RU2263383C1 - Electric motor and driven equipment protective device - Google Patents

Abstract

FIELD: electrical and radio engineering.

SUBSTANCE: proposed device designed for protection of electric motor and driven equipment against overcurrent and overtemperature, unwanted load shedding, and inadmissible ground fault of motor winding has overcurrent protection channel, overtemperature protection channel, driven-equipment emergency load shedding protection channel, and channel for motor protection against its starting at ground fault of its winding insulation. These channels are interconnected in parallel and connected through OR gate to final relay whose output is connected to control circuit contacts of magnetic starter whose power contacts are designed to connect motor phase leads to power line.

EFFECT: enhanced reliability of motor and driven mechanism protection.

6 cl, 6 dwg

Description

The invention relates to electrical engineering and can be used to protect the electric motor and its equipment from unacceptable current and thermal overload, abnormal load shedding and unacceptable lowering of the insulation resistance of the winding relative to the motor housing.

A device is known for protecting an electric motor from overheating and overload, comprising a current sensor of a protected electric motor, the output of which is connected to an input of an actuating element and a shunt thyristor, a key and a delay element connected in series, a first potentiometer and a zener diode connected in series. Parallel to the zener diode, a series-connected engine temperature sensor, a second potentiometer, and an ambient temperature sensor are connected. The output of the second potentiometer is connected to one of the key inputs, to the other input of which, through the logical operator OR, the output of the delay element and the current cutoff element are connected [1].

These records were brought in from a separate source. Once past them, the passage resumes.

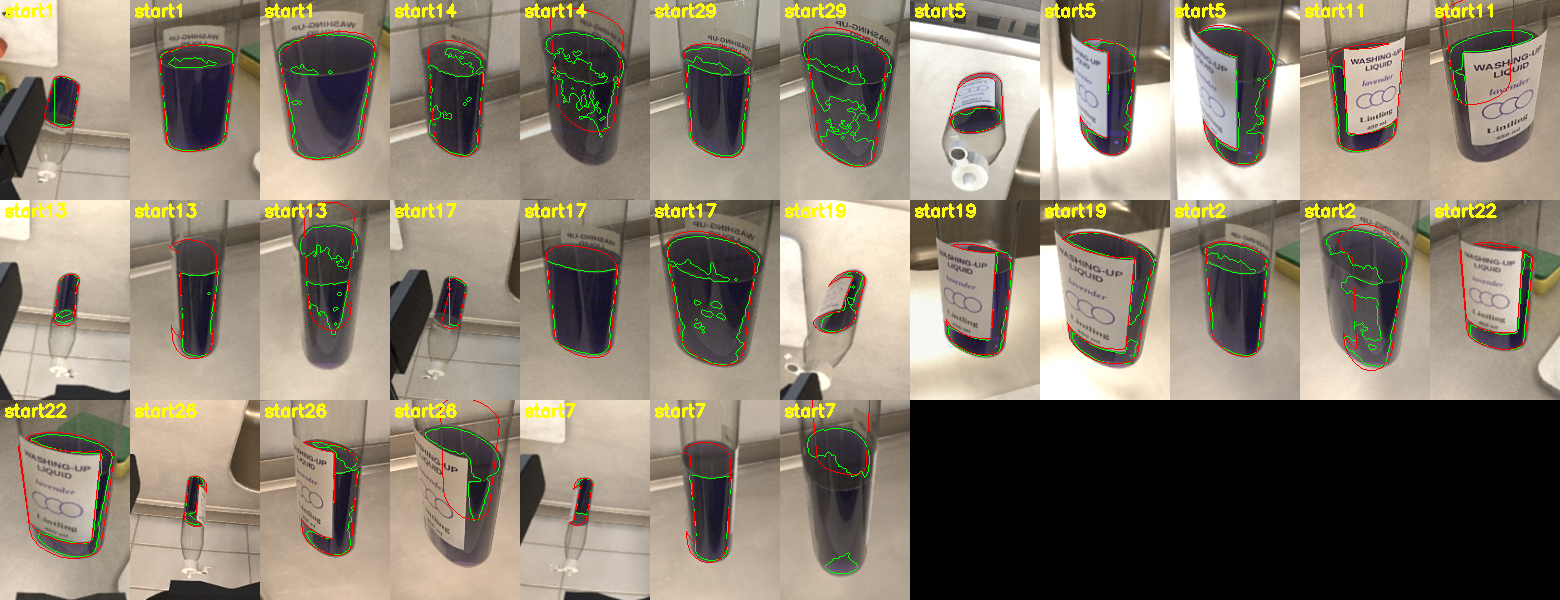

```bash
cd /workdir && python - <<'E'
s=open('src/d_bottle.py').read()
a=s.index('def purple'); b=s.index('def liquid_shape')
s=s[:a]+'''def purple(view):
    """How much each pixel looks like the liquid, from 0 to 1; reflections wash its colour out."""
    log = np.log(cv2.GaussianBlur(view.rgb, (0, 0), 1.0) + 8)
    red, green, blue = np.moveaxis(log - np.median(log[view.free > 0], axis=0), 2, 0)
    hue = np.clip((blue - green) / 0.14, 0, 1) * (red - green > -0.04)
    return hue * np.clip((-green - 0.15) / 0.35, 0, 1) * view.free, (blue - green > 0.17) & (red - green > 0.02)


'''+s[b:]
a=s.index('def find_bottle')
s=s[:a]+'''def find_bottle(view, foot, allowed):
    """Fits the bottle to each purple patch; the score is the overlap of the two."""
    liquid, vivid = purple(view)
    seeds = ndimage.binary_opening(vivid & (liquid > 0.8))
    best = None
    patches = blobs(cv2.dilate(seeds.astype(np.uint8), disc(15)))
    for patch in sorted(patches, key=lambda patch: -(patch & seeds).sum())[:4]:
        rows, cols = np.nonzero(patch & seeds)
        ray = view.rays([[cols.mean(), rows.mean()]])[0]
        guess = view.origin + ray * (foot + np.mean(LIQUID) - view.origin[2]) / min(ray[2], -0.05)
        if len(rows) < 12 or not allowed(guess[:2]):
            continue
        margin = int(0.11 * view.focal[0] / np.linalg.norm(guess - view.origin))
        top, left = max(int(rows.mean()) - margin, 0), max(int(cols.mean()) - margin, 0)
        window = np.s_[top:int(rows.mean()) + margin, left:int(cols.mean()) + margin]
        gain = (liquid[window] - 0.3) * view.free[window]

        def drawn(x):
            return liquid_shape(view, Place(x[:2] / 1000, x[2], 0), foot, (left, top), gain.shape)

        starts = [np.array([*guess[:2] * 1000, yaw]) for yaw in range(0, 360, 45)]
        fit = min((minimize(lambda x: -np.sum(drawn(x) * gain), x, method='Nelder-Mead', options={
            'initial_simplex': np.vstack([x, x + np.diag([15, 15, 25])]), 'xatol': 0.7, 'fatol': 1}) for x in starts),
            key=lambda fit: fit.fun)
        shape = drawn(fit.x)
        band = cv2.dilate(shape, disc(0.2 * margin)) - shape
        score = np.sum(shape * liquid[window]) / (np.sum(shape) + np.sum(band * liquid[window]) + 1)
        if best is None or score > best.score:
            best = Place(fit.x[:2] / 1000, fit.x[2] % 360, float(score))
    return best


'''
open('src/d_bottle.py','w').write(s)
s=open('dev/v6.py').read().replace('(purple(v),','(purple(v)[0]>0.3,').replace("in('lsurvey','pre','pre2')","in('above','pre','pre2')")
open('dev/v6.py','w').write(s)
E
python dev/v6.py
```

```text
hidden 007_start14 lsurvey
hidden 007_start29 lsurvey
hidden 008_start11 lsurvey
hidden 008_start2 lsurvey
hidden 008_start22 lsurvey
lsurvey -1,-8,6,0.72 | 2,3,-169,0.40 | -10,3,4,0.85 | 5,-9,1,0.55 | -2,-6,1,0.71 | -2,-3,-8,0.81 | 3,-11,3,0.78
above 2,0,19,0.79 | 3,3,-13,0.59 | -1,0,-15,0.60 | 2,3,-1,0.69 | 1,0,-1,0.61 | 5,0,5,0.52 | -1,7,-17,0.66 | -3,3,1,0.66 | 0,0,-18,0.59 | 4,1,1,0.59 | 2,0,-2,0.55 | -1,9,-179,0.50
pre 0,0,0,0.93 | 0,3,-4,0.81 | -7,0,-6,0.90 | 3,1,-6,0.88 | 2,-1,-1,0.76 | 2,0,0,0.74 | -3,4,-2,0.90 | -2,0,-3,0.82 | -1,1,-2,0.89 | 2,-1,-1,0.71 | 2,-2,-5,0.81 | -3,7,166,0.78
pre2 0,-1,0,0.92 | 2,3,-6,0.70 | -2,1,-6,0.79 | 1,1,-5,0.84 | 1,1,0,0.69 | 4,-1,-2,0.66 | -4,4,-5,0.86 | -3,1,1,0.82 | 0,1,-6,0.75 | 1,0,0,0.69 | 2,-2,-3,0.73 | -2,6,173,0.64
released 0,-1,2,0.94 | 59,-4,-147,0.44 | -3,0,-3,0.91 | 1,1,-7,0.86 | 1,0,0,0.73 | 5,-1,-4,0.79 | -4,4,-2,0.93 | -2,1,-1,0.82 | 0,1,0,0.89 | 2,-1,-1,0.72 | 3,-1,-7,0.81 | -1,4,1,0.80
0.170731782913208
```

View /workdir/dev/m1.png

The disadvantage of this device is the low reliability of protection due to the mismatch of the time-current characteristics of the device with the thermal characteristics of the engine.

A device for protecting an electric motor with a pump drive, comprising a temperature sensor, a voltage source, a low-pass filter, a first battery, a control unit and a pulse generator [2]. The low-pass filter input is designed to connect to the zero point of the secondary winding of the power transformer. A temperature sensor installed near the stator windings of the submersible motor is connected in series with the diode between the zero point of the motor winding and its grounded housing. The control unit is made in the form of two comparison units, the outputs of which are connected to the actuators.

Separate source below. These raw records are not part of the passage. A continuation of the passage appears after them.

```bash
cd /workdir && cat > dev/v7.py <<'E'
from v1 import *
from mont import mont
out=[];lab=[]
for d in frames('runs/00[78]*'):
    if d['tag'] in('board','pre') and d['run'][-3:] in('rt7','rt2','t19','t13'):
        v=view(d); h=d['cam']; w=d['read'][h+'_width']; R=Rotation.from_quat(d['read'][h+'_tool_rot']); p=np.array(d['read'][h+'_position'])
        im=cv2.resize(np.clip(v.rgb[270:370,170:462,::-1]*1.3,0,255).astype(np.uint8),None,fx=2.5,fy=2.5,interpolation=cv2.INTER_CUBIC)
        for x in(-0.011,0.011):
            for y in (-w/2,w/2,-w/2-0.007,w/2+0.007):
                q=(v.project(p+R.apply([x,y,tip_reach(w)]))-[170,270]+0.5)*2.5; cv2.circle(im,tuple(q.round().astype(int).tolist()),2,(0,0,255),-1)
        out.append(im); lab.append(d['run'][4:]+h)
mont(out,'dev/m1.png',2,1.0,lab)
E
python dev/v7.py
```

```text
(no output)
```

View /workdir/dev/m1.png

This device eliminates the influence of insulation resistance on the measurement of the heating temperature of the stator windings of the electric motor.

The disadvantage of this device is the lack of protection elements for the submersible motor from a disruption in the supply of the electric pump, controlled by the pressure in the well, which can lead to “dry friction” in the pump, an increase in the gas factor of the pumped liquid, and, consequently, deterioration in the cooling of the engine and power cable .

The closest in technical essence to the present invention is a device for protecting an electric motor from abnormal operating conditions, comprising a current sensor in the form of a current transformer, which is configured to be mounted on an electric motor with thermal contact with the electric motor at a temperature control point, while the current transformer core is made from a ferromagnetic material with a given Curie point, which allows you to expand the functionality of the device by providing a temperature protection of the electric motor [3]. In this case, the Curie point is equal to the maximum permissible motor temperature at the location of the current transformer.

In the prototype device, when the maximum permissible temperature is reached by the electric motor, the core of the current transformer loses its magnetic properties when the Curie point is reached, which leads to the disconnection of the magnetic starter and electric motor from the network. In the overload mode of the electric motor by current, when the permissible value is exceeded or when the phase is broken, the motor also disconnects from the network.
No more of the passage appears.